Here's what sets Refine apart: we're all about getting hands-on with the code, rather than relying solely on drag-and-drop like some other tools do, such as Retool, Appsmith, Tooljet, Budibase, and others. Instead of just giving you a set of pre-made building blocks, Refine goes the extra mile and creates a complete React project for you. This project comes packed with useful hooks and providers that make your work smoother.

We also have this 'headless' feature that lets developers seamlessly blend in their favorite UI framework or their own custom designs without any hassle. This flexibility is particularly great for things like complex admin panels, SAAS interfaces, and B2B portals. On the other hand, if you're working on simpler tools for internal use – you know, the ones that don't need a lot of tweaking – Refine might offer more complexity than necessary.


low-code doesn't necessarily mean drag-n-drop, though that is typically the association in people's minds

To us, low-code is really about creating simpler, or higher up the logical stack, abstractions, and then generating the implementation.

Our take is not so far off from yours, where we take a code first approach. Users declaratively define their application in CUE and then get most of the code. Rather than providing hooks, we let the user write directly in the output code. Unlike Refine, we enable our tool to continue to aid the developer beyond the initial scaffold phase, allowing things like the data model to update and the user gets new database migrations to be auto-generated and applied. We also make it really easy for anyone to create and share these application blueprints or generators (as we call them).

In this way, the user can select any mix of technology and make starterkits or addons for any application, not just webapps. For example we have users (ops team) injecting and maintaining CI & k8s files into their service fleets (dev team). This is a case where we see low-code, as a term, more generally.

https://github.com/hofstadter-io/hof


Oops, you're absolutely right. The frontend ecosystem is quite complex, and the entry barrier for engineers working in other roles is getting a little higher every day. Perhaps by default, Vite should be used, and Remix or Next.js alternatives should be shown for advanced frontend developers. Thank you so much; we will definitely improve this area.

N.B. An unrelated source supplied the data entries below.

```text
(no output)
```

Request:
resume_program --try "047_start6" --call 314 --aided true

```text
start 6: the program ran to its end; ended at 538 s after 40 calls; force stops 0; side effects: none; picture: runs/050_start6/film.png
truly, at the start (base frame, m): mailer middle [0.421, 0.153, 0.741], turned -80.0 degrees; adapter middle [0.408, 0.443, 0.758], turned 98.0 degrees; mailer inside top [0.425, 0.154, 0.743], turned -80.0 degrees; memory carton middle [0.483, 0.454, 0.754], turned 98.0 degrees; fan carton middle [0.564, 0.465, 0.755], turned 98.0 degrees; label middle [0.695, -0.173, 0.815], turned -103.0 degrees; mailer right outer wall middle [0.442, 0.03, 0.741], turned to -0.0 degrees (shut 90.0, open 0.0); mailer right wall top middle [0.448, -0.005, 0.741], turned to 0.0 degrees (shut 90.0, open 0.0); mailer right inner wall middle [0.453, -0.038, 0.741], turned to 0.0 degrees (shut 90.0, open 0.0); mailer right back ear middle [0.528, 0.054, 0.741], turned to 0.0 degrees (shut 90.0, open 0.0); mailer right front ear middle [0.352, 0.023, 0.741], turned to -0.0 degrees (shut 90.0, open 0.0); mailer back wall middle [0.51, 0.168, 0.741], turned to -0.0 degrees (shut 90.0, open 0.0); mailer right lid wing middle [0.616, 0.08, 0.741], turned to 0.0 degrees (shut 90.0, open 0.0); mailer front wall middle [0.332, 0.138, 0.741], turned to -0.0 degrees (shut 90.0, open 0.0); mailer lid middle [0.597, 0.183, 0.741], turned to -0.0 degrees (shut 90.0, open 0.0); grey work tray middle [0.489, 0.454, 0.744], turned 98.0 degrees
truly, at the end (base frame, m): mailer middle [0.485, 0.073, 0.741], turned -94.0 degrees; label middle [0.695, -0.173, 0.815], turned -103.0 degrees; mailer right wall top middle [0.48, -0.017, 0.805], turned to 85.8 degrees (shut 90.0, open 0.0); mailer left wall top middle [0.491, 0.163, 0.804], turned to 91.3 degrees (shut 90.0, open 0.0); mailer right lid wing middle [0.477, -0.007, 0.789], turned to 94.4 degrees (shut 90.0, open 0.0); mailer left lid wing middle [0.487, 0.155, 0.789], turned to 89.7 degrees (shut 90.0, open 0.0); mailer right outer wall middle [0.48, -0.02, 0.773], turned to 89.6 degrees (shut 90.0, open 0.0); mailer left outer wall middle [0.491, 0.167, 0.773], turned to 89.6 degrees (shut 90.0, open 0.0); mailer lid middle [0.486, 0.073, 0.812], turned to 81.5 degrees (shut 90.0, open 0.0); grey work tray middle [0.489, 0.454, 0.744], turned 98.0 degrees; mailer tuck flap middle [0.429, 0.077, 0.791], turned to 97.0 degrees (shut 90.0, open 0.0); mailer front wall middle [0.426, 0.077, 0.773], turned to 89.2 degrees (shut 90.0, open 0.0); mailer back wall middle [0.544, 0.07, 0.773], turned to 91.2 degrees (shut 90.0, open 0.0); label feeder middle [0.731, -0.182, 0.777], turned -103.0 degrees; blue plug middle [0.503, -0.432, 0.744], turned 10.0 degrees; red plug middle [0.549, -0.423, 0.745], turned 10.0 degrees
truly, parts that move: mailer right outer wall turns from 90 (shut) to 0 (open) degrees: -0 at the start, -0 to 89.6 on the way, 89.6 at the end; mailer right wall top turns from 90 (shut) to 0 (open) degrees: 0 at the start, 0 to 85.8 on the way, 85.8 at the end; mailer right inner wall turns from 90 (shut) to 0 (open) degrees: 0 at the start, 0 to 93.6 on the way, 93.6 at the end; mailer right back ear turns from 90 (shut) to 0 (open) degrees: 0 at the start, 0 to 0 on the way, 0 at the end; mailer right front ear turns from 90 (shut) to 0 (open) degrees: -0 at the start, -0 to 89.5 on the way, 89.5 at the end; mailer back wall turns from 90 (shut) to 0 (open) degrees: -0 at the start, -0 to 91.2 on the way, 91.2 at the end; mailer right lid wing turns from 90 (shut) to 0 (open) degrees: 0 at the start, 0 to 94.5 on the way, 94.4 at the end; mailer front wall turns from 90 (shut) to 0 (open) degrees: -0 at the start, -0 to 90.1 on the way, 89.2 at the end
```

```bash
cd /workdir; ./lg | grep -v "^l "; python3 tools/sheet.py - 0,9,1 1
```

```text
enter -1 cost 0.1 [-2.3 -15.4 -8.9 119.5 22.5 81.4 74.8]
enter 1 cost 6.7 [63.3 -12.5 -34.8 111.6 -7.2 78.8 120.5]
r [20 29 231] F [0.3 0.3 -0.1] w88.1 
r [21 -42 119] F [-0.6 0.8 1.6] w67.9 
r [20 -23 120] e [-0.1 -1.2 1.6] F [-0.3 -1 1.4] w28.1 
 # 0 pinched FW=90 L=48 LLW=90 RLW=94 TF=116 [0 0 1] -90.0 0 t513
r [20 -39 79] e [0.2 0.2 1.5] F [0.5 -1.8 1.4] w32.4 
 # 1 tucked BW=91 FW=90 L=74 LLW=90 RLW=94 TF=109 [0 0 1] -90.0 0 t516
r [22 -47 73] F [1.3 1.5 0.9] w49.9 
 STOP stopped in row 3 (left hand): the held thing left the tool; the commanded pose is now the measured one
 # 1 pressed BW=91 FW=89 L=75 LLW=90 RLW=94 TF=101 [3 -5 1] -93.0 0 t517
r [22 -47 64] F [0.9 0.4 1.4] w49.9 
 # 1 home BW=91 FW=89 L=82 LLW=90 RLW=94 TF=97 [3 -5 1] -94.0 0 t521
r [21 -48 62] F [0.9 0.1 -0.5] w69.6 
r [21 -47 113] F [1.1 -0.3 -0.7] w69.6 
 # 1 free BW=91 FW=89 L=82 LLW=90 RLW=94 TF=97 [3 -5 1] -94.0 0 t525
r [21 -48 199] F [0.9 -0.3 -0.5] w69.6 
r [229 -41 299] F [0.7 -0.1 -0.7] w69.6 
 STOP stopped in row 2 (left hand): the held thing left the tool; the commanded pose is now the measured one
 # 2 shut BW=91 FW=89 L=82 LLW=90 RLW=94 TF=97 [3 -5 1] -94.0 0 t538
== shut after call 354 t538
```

Something else people may want to consider is the community health. Vite, Remix and Next.js are all extremely healthy, but Next.js is currently in a league of its own. You can see the community information for all three at:

https://devboard.gitsense.com/vitejs/vite

https://devboard.gitsense.com/remix-run/remix

https://devboard.gitsense.com/vercel/next.js

The only other project that I've seen with greater engagement than next.js on GitHub is Microsoft's vscode.

Full Disclosure: This is my tool.


refine's headless architecture offers developers the flexibility to implement their design using any UI framework to their apps. It also comes with built-in UI integrations for popular libraries like Material UI, Ant Design, Chakra UI, and Mantine.

With react-admin, you have no choice other than using Material UI for your app. refine's provides nearly all the features of react-admin enterprise provides as open-source.

Since refine's architecture is headless, router logic is completely detached from the business logic and UI layer. So you can use refine with React Router, NextJS, Remix, or any other framework may pop-up as long as it's React based. With react-admin, you can only use react-router and it doesn't have a real SSR support, while with refine, you can use SSR frameworks like NextJS and Remix without being limited.


The foundation of our motivation to create v4 was community feedback. Thank you so much for providing us the opportunity to improve ourselves!


Thank you so much for your comment. We believe that the most valuable aspect is allowing developers to work in their own environment with the tools and integrations they prefer. We're very happy that we've been able to reflect this.


Hey, with our open-core, you can connect to any data source as long as it provides a Public API. In our Enterprise edition, however, we support Direct Database connections (PostgreSQL, DynamoDB, Oracle DB) and other integrations that cannot be used client-side (such as Salesforce, Slack, Stripe, etc.)